They went downstairs quickly. It seemed they made a prodigious noise. He followed her as, wrapped in her vivid green wrap, she preceded him with the light. She suffered badly with fear, lest her people should be roused. He hardly cared. He did not care now who knew. And she hated this in him. One must be cautious. One must preserve oneself.
She led the way to the kitchen. It was neat and tidy, as the woman had left it. He looked up at the clock—twenty minutes past five Then he sat down on a chair to put on his boots. She waited, watching his every movement. She wanted it to be over, it was a great nervous strain on her.
He stood up—she unbolted the back door, and looked out. A cold, raw night, not yet dawn, with a piece of a moon in the vague sky. She was glad she need not go out.
“Good-bye then,” he murmured.
“I’ll come to the gate,” she said.
And again she hurried on in front, to warn him of the steps. And at the gate, once more she stood on the step whilst he stood below her.
“Good-bye,” she whispered.
He kissed her dutifully, and turned away.

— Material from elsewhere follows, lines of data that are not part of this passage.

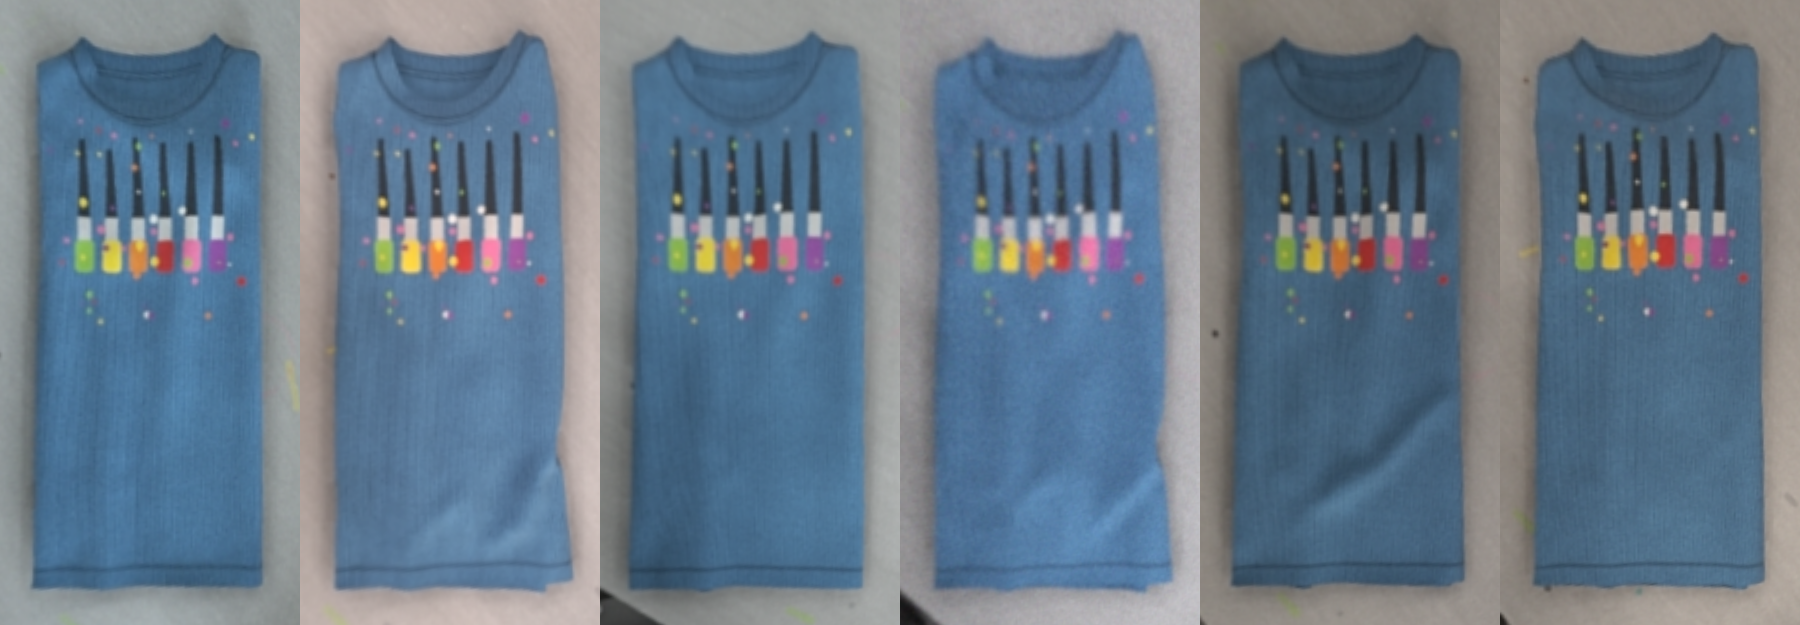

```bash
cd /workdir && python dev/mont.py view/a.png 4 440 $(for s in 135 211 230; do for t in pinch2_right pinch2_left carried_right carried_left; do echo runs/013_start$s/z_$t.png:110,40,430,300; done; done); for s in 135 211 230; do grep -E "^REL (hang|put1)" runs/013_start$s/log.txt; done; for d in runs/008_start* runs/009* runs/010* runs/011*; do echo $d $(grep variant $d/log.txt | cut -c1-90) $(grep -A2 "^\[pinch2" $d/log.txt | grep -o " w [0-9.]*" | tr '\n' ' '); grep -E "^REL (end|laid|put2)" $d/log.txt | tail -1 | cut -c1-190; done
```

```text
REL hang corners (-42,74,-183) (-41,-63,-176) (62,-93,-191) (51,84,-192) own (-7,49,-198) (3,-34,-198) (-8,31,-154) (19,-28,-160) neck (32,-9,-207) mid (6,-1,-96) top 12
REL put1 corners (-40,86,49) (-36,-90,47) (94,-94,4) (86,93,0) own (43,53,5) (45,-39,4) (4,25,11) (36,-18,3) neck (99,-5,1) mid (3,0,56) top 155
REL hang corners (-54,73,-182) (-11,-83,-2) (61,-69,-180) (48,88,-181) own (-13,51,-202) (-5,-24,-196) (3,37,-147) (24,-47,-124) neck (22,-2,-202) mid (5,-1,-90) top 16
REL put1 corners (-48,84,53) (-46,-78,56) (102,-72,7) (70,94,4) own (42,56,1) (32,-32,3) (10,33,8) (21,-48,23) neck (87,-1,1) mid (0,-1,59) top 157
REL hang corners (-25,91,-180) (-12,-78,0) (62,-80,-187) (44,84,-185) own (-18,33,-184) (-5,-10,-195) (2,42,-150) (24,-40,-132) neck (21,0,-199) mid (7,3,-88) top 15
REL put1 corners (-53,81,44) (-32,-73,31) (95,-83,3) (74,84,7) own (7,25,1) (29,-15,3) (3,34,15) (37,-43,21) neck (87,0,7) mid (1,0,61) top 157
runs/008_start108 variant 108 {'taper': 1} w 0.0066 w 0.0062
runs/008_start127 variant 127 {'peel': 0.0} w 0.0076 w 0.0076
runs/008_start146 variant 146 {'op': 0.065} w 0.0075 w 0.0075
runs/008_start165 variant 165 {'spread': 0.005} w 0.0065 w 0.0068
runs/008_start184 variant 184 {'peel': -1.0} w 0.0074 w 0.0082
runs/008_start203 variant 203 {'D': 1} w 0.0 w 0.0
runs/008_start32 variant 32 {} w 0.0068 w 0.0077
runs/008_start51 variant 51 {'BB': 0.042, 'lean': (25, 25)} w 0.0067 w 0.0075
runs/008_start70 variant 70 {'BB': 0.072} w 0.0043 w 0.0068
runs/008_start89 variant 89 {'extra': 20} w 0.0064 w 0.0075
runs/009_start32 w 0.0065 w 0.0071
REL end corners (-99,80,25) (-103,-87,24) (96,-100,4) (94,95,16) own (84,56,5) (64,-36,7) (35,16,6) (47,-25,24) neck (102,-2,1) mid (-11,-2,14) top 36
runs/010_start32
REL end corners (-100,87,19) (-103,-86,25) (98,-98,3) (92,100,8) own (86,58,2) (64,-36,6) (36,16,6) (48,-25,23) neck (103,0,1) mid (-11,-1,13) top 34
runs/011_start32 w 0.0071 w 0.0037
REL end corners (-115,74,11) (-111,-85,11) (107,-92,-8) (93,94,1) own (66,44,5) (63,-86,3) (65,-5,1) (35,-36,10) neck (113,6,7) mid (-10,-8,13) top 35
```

She suffered torments hearing his firm tread going so distinctly down the road. Ah, the insensitiveness of that firm tread!
She closed the gate, and crept quickly and noiselessly back to bed. When she was in her room, and the door closed, and all safe, she breathed freely, and a great weight fell off her. She nestled down in bed, in the groove his body had made, in the warmth he had left. And excited, worn-out, yet still satisfied, she fell soon into a deep, heavy sleep.